Beberapa warga Taiwan mengatakan mereka akan membeli mi merek lain. Sementara,
para tenaga kerja Indonesia di Taiwan mengaku akan tetap memakan Indomie karena
harganya enak dan murah.Pemerintah Taiwan mengumumkan menarik mi instan
Indomie, Jumat. Penarikan itu dilakukan setelah dua bahan pengawet terlarang,
methyl p-hydroxybenzoate dan benzoic acid, ditemukan di dalam Indomie. Bahan
pengawet tersebut hanya dibolehkan untuk kosmetik.

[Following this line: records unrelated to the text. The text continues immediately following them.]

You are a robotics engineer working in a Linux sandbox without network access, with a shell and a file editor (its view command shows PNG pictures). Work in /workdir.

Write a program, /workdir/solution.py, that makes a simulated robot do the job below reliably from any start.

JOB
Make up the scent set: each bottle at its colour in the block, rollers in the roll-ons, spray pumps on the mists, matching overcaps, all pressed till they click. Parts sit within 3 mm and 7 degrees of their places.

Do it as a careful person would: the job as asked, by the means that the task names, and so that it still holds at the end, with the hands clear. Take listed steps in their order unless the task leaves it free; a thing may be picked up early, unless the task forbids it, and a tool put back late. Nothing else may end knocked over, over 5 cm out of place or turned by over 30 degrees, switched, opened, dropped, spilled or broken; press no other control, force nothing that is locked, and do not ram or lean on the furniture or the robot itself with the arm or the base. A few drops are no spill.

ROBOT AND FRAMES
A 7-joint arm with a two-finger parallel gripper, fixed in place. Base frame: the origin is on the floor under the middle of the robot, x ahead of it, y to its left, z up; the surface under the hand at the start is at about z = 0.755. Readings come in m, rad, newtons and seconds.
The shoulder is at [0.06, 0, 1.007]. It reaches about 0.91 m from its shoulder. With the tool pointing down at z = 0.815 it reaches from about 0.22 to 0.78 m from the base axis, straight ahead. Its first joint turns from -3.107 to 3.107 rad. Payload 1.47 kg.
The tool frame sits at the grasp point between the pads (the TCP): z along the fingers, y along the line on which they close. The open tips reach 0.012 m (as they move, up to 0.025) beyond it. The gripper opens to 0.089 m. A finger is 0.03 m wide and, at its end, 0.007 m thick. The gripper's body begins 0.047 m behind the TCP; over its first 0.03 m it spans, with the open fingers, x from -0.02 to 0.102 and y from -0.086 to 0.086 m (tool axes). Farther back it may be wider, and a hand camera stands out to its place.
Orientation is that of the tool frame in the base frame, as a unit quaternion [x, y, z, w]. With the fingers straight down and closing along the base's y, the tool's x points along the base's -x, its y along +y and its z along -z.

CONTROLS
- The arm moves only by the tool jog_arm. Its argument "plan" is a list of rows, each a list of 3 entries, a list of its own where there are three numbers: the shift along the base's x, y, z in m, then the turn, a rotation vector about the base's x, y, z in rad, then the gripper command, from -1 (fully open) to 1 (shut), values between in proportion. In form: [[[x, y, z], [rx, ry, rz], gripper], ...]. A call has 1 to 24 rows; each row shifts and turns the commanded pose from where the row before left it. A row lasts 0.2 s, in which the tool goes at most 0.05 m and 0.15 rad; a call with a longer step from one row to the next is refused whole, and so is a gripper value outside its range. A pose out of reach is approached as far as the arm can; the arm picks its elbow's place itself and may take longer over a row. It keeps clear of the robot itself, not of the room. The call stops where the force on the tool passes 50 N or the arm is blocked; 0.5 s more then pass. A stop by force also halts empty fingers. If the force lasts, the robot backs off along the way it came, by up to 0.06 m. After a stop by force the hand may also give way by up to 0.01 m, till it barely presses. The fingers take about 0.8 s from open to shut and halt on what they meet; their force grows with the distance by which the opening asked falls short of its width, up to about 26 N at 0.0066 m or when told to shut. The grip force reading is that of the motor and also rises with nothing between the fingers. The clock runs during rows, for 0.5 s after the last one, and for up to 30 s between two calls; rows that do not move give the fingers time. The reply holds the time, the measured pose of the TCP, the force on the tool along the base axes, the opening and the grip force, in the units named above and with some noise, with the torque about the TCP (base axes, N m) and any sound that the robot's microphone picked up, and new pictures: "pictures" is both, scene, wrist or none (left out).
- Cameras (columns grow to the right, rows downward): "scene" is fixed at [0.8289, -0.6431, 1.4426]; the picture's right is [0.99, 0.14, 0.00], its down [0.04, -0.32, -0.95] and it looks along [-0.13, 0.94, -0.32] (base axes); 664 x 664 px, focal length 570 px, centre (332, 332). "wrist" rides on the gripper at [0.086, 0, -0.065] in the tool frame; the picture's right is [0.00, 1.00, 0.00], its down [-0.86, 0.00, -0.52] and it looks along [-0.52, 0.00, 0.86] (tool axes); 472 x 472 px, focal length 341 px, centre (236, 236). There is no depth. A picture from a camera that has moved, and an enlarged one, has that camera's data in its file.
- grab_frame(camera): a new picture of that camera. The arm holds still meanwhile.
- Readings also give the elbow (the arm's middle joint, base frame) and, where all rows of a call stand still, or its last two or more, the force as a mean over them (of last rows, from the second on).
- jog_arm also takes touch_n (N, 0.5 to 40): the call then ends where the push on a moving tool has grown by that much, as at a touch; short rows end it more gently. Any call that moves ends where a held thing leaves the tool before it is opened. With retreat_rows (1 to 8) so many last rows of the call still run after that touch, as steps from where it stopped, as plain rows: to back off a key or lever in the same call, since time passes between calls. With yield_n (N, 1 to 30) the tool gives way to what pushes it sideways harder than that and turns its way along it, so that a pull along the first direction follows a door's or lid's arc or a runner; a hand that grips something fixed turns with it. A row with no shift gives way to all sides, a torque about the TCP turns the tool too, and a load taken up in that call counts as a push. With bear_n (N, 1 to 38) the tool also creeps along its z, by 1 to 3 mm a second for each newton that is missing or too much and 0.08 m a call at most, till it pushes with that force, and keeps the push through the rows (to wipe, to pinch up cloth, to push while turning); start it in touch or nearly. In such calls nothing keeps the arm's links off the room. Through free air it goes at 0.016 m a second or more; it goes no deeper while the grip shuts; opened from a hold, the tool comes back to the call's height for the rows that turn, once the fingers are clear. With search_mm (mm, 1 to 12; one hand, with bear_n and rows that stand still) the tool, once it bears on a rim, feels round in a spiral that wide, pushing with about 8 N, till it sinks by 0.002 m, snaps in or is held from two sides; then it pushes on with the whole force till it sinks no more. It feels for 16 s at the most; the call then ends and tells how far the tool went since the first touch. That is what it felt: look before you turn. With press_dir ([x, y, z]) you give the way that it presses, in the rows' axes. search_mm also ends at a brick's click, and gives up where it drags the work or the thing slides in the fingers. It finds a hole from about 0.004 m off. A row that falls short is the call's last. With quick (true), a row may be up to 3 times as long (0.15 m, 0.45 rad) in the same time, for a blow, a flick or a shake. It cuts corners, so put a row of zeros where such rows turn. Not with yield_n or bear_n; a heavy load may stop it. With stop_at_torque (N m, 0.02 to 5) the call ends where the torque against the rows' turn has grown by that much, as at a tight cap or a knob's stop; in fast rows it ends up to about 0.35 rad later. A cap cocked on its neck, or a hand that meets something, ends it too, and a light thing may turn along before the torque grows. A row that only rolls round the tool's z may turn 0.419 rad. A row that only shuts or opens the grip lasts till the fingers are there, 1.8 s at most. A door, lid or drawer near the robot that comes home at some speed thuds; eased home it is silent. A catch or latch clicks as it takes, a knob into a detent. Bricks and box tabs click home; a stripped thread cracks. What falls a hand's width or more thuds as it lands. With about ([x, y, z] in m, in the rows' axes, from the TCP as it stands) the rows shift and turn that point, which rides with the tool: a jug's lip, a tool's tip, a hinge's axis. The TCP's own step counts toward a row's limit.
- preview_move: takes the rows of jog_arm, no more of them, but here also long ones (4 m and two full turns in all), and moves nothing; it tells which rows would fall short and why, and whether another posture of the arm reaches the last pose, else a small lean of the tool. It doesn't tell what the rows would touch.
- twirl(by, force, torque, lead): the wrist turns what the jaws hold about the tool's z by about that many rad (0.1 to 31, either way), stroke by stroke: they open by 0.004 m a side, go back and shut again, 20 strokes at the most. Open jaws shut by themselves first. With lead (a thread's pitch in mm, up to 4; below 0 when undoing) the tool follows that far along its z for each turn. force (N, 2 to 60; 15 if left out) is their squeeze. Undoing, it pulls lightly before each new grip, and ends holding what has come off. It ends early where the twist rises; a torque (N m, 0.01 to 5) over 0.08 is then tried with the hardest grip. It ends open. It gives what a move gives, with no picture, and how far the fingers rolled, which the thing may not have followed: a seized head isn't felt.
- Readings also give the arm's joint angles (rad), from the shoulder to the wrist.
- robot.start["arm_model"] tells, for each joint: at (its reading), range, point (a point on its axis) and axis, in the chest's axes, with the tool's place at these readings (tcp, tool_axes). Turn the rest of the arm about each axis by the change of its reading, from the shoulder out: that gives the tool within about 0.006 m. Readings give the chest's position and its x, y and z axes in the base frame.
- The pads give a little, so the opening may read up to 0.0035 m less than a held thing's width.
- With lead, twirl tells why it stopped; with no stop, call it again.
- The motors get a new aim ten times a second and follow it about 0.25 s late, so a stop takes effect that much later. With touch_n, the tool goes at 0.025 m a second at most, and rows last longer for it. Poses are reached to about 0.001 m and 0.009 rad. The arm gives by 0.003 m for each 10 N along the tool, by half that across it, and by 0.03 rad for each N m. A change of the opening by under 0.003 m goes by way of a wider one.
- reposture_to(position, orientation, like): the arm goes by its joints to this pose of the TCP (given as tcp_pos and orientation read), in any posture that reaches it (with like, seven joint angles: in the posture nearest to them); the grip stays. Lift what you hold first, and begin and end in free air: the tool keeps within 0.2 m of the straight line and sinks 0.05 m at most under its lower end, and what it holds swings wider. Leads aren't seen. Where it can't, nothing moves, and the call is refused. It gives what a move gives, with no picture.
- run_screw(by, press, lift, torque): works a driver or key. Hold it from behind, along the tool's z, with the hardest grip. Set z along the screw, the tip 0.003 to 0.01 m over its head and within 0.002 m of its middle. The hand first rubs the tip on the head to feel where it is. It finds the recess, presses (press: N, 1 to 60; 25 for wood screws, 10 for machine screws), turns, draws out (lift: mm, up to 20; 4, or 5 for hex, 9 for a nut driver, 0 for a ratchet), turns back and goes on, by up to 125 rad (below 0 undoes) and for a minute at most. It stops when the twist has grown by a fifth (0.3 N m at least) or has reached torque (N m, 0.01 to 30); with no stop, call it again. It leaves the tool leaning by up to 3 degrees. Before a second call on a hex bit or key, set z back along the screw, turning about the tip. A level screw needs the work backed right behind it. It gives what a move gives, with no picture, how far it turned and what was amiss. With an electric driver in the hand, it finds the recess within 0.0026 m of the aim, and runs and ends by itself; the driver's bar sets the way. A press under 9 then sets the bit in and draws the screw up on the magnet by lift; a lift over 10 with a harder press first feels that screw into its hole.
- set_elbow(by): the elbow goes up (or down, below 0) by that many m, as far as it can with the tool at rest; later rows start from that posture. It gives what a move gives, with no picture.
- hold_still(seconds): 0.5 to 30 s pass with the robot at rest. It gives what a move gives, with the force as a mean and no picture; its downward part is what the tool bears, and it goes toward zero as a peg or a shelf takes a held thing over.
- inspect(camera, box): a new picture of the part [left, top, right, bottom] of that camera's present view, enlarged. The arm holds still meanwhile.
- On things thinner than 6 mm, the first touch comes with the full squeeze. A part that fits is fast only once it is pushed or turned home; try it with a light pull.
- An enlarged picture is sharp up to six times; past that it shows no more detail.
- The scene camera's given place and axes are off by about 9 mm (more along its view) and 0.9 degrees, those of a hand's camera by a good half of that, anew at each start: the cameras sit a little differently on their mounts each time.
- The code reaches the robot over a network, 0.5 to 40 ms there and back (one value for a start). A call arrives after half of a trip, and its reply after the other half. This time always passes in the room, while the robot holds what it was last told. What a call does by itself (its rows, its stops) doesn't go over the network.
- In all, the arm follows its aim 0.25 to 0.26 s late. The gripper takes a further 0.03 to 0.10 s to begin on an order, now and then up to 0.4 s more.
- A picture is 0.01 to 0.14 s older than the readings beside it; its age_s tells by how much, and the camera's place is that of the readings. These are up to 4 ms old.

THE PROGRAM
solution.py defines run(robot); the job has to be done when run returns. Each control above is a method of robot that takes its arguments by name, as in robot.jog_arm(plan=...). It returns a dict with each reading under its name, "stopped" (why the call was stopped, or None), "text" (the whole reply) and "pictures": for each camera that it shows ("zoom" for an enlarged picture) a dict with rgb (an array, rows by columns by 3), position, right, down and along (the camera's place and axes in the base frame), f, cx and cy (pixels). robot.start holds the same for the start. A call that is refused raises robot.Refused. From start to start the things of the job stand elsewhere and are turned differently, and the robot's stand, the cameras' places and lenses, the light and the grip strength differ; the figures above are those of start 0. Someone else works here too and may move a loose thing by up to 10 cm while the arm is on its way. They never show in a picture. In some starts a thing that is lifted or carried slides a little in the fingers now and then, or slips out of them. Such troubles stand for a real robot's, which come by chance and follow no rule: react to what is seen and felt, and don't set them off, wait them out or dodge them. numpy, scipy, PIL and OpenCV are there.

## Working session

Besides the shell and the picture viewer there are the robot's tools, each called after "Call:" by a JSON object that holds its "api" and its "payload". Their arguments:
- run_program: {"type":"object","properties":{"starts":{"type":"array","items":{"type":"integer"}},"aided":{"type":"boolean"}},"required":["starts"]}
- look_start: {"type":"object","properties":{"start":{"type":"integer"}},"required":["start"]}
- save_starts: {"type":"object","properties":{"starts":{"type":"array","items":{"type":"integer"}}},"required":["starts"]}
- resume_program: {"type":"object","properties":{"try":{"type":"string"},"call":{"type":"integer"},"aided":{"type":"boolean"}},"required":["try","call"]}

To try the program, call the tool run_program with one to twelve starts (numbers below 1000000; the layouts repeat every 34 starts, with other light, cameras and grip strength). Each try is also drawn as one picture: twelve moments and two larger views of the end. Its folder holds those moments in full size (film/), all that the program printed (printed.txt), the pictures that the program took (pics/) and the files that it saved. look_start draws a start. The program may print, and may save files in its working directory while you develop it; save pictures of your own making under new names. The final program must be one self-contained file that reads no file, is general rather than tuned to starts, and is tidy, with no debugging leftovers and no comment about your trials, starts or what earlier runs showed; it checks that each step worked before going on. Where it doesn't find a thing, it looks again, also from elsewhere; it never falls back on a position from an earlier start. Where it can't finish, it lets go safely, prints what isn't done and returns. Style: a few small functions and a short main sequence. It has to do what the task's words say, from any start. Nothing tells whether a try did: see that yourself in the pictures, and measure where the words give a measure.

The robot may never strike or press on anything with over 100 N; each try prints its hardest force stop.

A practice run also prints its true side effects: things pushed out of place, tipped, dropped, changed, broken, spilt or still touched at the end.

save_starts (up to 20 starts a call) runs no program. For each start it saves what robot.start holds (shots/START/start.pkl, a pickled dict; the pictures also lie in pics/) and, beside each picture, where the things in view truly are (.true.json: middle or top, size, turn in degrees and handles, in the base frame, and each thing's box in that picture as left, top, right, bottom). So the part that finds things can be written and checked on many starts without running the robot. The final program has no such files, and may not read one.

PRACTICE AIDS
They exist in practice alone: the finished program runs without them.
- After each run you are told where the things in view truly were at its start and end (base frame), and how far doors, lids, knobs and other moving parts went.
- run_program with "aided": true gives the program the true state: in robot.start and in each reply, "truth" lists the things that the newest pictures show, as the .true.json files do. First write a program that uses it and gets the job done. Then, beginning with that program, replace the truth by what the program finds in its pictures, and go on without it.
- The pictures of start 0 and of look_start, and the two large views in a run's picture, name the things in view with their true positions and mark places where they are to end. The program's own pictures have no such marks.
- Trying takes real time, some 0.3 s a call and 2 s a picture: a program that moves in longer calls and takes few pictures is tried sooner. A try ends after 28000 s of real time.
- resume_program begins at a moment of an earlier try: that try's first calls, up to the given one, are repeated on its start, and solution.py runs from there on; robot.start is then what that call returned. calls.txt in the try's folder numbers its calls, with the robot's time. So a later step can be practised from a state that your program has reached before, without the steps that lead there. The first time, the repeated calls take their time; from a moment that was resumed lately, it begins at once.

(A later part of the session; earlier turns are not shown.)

Bahan pengawet tersebut dilarang digunakan di makanan-makanan di Taiwan,
Kanada, dan Eropa. Jika bahan pengawet tersebut dikonsumsi, bisa menyebabkan
orang muntah. Bahkan, kalau bahan pengawet tersebut dimakan untuk jangka waktu
yang cukup lama atau dalam jumlah yang banyak, itu bisa menyebabkan metabolic
acidosis, sebuah kondisi akibat terlalu banyak mengkonsumsi asam.Jaringan toko
ParknShop dan Wellcome menarik semua produk Indomie dari supermarket-supermarket
milik mereka. Importir Indomie di Taiwan, Fok Hing (HK) Trading, mengatakan mi
produk Indomie sudah memenuhi standar keamanan makanan di Hong Kong maupun
Badan Kesehatan Dunia (WHO). Fok Hing (HK) Trading mengutip penilaian kualitas
Indomie pada Juni yang menyatakan tidak menemukan kandungan pengawet terlarang
di Indomie. "Mi Indomie aman dimakan dan mereka masuk ke Hong Kong melalui
salurang impor resmi," tulis Fok Hing (HK) Trading. "Produk yang
mengandung racun dan ditemukan di Taiwan diduga diimpor secara ilegal." Sebuah
supermarket Indonesia di Taiwan, East-Southern Cuisine Express, di Causeway Bay
mengatakan bahwa produk Indomie mereka bukan barang selundupan dan aman
dimakan. Satu paket berisi lima bungkus Indomie di Taiwan dijual 10 dolar Hong
Kong (Rp 11. 500) Sementara, merek lainnya seharga 15 dolar Hong Kong (Rp
17.200) sampai 20 dolar Hong Kong (Rp 23.000). Indomie diminati di Hong Kong
setelah sebuah iklan menunjukkan seorang bayi menari dan terbang setelah minum
satu mangkuk Indomie.
Sementara itu, produsen Indomie di Indonesia, PT Indofood CBP Sukses Makmur Tbk
(ICBP).mengatakan produk-produk mereka sudah memenuhi standar internasional. "ICBP
menegaskan bahwa produk-produknya telah sesuai dengan petunjuk global yang
dibuat CODEX Alimentarius Commission, badan standar makanan internasional. Kami
sedang mengkaji situasi di Taiwan terkait beberapa laporan tersebut dan akan
mengambil langkah yang diperlukan untuk melindungi konsumen kami di negara itu
dan negara lainnya," ujar Direktur ICBP Taufik Wiraatmadja dalam siaran
pers di situs Indofood, Senin (11/10).